SPEAKER_02Um Yes, sir. Does it get into what it means today? Not what it meant back then?
SPEAKER_01Uh no, it sticks with just the New Testament and what it was like basically his argument against the replacement theology thing is uh they still made uh distinctions between Jews who believed and Jews who don't believe, so therefore they were still considered Jews. The church hadn't replaced them. That's like where all that's going. So I think I exited out, didn't I? Crap.
SPEAKER_02It's like the it's like there's always like this there's always like this this binary within it. It's like a cop out. I don't know, it's it's crazy.
SPEAKER_01Why is a binary a cop out?
SPEAKER_02Because you can pick pick either side based on who you're talking to to appease it.
SPEAKER_01Yeah, but what if you have a legitimate opinion though? Does that make it a cop out, or is it like fair if the opinion is real?
SPEAKER_02I mean you can have a real opinion, but it's like it can be used as a cop-out.
SPEAKER_01Yeah, I mean it can be, but I mean anything can be, so I I don't I don't guess I don't have an issue with there being such a thing as Jews.
SPEAKER_02Identify, identify, like I'll identify as white, you know, like yeah, we have methods, we have, but I'm not gonna be like, oh well, I'm I'm this kind of white person, not that kind of like white person. You know, it's like no just identify as what you are if that's what you want to do.
SPEAKER_01I think I understand what you're saying. So like your aggravation is just the willingness for people to take like an identity at all. Like I I mean I'm not being derogatory, I think.
SPEAKER_02Yeah, I yeah, like like just stand in your boots, man.
SPEAKER_01Like I understand what you're saying. Um, you know, I'm Scottish, but I hate golf. I mean, you know. So I mean I don't only a true Scotsman. Yeah, yeah. You know, I I wouldn't be caught dead in a kilt. I wouldn't subject humanity to me in a kilt. So um no, I understand what you're saying. Uh I like the way the founders, you know, viewed America. You know, we're a people with a creed. You know, what gives us our inherent value is the fact that we have a creed. All men are created equal, endowed with certain inalienable rights. So our den our identity was our creed, as it were, not our blood or some superficial thing that we had nothing to do with. You know, I like that. Um I think the Jews are kind of in a unique place because their culture was uh used to basically isolate them from the rest of the world to protect the bloodline of the Messiah. I think they had a very specific role in history. I think they're in a kind of a unique cultural situation. But I understand what you're saying, and I would certainly apply that for myself. You know, I don't have any interest in being Cherokee or Scottish or German or anything like that. So Yeah.

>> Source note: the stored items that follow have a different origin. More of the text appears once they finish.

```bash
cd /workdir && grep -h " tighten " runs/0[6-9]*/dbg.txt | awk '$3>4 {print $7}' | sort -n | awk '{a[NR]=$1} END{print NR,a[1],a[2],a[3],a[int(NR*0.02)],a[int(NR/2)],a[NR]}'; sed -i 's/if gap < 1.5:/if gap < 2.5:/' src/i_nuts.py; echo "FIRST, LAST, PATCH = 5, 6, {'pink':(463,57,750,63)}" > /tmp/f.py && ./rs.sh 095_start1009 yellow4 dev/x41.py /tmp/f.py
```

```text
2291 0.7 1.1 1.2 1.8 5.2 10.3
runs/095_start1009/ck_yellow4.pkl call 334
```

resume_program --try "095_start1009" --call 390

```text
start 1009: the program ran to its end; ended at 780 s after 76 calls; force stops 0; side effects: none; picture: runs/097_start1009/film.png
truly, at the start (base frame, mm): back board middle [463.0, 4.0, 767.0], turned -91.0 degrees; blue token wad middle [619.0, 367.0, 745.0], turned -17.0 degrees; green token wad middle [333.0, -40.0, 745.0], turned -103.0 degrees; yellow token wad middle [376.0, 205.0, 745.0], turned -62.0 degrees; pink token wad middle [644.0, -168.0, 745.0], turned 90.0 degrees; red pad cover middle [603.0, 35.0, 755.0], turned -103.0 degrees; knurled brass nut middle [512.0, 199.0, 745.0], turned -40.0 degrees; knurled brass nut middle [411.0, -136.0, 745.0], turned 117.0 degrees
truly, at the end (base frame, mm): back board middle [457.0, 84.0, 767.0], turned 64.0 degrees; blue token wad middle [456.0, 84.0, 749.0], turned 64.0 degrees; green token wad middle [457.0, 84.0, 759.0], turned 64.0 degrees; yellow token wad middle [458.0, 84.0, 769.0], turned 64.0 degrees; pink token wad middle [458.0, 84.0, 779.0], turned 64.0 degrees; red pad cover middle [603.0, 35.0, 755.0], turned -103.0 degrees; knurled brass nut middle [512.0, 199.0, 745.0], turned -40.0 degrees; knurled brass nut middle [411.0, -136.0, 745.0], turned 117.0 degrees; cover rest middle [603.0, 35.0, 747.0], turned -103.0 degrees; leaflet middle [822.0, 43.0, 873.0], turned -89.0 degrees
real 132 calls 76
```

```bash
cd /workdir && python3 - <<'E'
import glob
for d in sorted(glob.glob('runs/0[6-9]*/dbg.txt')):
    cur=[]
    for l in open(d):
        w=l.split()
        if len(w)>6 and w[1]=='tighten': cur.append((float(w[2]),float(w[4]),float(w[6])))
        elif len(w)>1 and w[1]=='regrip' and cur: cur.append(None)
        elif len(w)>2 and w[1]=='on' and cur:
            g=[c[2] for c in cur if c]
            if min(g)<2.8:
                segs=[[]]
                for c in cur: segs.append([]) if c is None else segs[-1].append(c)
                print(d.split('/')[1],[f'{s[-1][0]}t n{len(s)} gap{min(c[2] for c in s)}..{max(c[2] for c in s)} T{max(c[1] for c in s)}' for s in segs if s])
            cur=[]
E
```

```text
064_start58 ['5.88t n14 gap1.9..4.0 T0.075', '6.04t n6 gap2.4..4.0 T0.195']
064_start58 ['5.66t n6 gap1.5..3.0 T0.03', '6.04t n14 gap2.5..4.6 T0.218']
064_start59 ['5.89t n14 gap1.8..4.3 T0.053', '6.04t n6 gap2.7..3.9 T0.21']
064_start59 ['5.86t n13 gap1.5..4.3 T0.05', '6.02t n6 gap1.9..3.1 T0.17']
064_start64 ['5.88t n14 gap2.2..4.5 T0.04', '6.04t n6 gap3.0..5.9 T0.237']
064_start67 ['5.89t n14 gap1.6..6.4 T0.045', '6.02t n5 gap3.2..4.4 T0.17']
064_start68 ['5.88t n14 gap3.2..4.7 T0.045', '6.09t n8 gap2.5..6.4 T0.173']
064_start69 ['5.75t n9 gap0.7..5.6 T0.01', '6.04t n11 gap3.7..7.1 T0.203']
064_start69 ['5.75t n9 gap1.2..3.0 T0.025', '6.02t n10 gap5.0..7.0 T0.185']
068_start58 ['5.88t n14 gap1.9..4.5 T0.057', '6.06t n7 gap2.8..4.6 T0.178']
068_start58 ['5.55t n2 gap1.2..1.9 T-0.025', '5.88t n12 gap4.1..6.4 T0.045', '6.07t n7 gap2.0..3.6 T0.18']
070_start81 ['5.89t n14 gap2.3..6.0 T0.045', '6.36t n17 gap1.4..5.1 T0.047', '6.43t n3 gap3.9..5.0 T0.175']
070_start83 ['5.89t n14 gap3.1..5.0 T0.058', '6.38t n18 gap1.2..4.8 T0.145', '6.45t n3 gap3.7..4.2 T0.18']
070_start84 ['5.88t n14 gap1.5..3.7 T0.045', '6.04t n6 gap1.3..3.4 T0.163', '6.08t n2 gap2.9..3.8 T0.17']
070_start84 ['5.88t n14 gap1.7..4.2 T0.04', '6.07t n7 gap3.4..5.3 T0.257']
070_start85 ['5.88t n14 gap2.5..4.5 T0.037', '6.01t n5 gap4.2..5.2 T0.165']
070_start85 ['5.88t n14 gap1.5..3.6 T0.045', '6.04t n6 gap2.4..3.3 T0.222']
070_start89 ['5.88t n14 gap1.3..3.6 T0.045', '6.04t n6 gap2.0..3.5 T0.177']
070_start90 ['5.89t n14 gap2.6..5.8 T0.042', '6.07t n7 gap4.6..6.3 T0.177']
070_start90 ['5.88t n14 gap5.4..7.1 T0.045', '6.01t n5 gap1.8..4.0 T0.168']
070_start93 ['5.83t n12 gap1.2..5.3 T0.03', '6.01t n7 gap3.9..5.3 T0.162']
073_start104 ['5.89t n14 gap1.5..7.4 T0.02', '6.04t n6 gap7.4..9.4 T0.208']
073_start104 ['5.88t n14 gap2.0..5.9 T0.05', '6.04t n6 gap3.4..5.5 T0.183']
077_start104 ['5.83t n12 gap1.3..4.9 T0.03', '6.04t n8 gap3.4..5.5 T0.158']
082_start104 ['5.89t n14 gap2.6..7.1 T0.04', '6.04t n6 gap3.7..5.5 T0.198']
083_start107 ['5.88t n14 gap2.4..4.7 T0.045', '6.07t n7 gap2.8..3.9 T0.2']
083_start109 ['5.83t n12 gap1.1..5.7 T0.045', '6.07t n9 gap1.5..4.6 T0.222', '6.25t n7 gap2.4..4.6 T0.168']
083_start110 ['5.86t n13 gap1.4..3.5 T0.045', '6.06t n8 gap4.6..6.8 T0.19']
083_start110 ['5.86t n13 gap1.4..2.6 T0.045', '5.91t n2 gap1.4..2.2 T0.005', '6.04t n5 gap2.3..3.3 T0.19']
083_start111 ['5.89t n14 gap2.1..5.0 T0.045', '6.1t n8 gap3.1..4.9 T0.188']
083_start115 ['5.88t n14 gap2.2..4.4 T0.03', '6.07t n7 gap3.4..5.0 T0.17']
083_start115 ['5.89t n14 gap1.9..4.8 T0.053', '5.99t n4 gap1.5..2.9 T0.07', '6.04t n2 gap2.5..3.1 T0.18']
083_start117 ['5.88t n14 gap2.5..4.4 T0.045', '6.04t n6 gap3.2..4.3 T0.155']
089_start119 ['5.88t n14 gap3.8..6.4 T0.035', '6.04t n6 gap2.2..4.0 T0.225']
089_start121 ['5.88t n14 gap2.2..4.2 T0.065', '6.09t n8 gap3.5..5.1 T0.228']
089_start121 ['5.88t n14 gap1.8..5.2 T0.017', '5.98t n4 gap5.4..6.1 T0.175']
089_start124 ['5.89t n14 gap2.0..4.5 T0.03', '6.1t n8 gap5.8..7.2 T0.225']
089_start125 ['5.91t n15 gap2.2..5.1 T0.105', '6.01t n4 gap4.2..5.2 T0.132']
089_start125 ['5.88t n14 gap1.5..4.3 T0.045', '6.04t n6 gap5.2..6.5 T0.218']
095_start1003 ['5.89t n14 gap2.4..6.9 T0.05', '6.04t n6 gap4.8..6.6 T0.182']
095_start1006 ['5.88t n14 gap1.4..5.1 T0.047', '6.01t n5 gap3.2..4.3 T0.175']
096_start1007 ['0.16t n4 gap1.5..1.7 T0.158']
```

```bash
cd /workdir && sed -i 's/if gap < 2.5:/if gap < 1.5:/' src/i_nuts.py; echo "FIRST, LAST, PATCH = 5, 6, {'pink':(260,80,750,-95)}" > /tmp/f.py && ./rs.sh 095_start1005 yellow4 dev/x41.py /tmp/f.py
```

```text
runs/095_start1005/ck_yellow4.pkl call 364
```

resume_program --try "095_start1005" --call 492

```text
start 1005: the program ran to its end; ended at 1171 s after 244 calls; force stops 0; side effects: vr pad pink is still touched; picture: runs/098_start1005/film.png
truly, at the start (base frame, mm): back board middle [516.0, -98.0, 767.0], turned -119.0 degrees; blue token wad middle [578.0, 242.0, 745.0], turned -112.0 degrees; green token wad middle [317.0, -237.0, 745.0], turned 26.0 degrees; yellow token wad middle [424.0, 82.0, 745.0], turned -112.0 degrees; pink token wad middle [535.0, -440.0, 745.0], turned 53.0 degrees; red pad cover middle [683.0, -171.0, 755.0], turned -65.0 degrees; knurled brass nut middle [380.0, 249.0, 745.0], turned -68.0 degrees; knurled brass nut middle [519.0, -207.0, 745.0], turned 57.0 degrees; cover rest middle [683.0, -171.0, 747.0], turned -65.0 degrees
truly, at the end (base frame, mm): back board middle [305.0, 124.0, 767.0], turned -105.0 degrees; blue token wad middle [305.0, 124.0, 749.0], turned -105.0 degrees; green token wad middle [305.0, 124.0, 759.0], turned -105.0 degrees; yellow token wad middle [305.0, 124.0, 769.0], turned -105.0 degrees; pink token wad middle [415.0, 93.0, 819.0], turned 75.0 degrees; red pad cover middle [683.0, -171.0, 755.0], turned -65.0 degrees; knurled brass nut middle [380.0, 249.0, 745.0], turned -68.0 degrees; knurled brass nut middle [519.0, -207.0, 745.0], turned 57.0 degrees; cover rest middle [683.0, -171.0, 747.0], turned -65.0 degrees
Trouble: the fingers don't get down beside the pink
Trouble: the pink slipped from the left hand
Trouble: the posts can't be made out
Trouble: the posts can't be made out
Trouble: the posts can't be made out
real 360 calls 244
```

SPEAKER_02Um, so I don't know. Um I I've started uh I think I'm gonna call them Sadducees. If we're talking about the modern day Jews, then I'm calling them Sadducees because they don't believe in the Bible it says they don't believe in resurrection.
SPEAKER_01I think it's fair.
SPEAKER_02Yeah, I don't think they believe that that will be my distinctive uh label for that. Because the the term the term Jew in my opinion is just so watered down. Like it can mean literally anything now. And anybody can say they are that. Because you could be a grafted in Jew, or you could be a Ashkenazi, you got the Sephardic, you got the Messianic, you got there's so many different kinds. Like it's just a watered-down term. So if we're if we're talking about, you know, the Sadducees to me.
SPEAKER_01I think you're right in a certain respect. Like, there's certainly like Christian, like black the liberation theology, they pretend to be the new Jewish people, like there's churches that pretend to be Jewish.
SPEAKER_02Yeah, Elvis believed in the uh black Israelites.
SPEAKER_01Elvis?
SPEAKER_02Yeah, why? I don't know. I think Johnny Cash might have too.
SPEAKER_01That's very strange. It seems like you'd be starting out out of luck. So a little too little me too too little melanin to you know enter those ranks, but okay. So anyway. Well, Trevor, you've been awfully quiet. What do you think?
SPEAKER_03I don't know. Ben Shapiro. There you go.
SPEAKER_02Did you say Ben Shapiro? What about Ben Shapiro? Don't make me angry, Trevor.
SPEAKER_01Oh, just you it's like it's like Mitch say Ben Shapiro three times fast, and we'll throw Cody into a rage.
SPEAKER_03No, but when I hear when I hear what is a Jew, I'm like, uh Ben Shapiro. There's a ticket.
SPEAKER_02Ben Shapiro.
SPEAKER_03That's that's all I got.
SPEAKER_02Yeah.
SPEAKER_01That's called a stereotype, you racist. No.
SPEAKER_02No, Ben Shapiro is a warmonger. He deserves every bit of sadesty.
SPEAKER_01I don't know if he's a warmonger. I don't know if I'm gonna go that far. But uh he does aggravate me as well on a variety of things, so but we won't dwell on that for now. Unless there's something else you're wanting to talk about.
SPEAKER_02No, sir. I'm good.
unknownOkay.
SPEAKER_02I have said my piece.
SPEAKER_01Yeah, I apologize for deleting or turning off the Mike Winger video halfway through. I didn't realize I'd done that. I'm having zero luck with this chat and getting it fixed. I don't know what the bloody problem is.
SPEAKER_02I didn't even realize you turned the video off, so yeah.
SPEAKER_01Well, it's because our uh conversation was so engaging.
SPEAKER_03So uh just hit the back button. I think you just went forward on accident.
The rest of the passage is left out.